Koreański pies-robot przebiegł maraton bez ładowania

Redaktor NetMaster
Redaktor NetMaster
2 min. czytania

Inżynierowie z Korea Advanced Institute of Technology (KAIST) zorganizowali udział psiego robota RAIBO2 w dwudziestym drugim maratonie Sangju Dried-Persimmon. Wymagało to szeregu trudnych rozwiązań technicznych.

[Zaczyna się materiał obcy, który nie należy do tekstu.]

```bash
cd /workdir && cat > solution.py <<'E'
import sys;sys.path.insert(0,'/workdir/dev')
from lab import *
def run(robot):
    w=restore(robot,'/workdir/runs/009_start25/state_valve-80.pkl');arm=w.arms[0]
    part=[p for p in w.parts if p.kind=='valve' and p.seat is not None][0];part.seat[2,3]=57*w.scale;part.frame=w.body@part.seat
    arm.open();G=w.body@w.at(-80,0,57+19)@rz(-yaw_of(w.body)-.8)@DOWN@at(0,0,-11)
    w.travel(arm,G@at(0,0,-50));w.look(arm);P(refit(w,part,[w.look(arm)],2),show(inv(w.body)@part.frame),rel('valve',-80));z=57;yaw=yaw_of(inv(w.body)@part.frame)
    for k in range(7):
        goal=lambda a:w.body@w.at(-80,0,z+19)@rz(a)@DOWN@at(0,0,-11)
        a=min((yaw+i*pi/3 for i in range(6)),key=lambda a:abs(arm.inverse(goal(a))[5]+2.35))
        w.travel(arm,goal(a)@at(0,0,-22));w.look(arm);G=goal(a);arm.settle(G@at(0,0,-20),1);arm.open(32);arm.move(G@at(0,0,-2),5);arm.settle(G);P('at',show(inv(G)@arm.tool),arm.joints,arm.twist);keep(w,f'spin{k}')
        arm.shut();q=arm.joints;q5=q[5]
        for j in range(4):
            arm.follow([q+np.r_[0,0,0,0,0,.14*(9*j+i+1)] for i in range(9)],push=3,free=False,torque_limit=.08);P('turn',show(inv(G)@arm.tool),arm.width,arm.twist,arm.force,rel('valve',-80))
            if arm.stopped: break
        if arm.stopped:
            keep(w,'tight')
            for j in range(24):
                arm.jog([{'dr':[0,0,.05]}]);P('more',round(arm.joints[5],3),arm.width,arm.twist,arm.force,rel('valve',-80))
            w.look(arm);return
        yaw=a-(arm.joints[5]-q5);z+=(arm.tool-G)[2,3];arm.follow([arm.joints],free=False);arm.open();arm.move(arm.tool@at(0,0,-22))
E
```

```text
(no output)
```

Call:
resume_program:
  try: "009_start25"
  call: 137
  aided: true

Zwycięzca ostatniego wyścigu – mężczyzna – przebiegł maraton 42 km 195 m w 2 godziny 36 minut i 32 sekundy; robot RAIBO2 pokonał tę odległość w 4 godziny 19 minut i 52 sekundy. Na jednym ładowaniu akumulatora samochód pokonał wymagany dystans, w tym dwa podjazdy na dystansie 50 metrów. Trasa ze zmianami wysokości nie była łatwa dla psa-robota – trudny teren oznacza „nieprzewidziane straty w wydajności”. Wykorzystując uczenie się przez wzmacnianie w środowisku symulacyjnym RaiSim, młodzi naukowcy zadbali o to, aby RAIBO2 był w stanie stabilnie poruszać się po zboczach i oblodzonych drogach. Pierwsza generacja RAIBO potrafiła chodzić po piasku.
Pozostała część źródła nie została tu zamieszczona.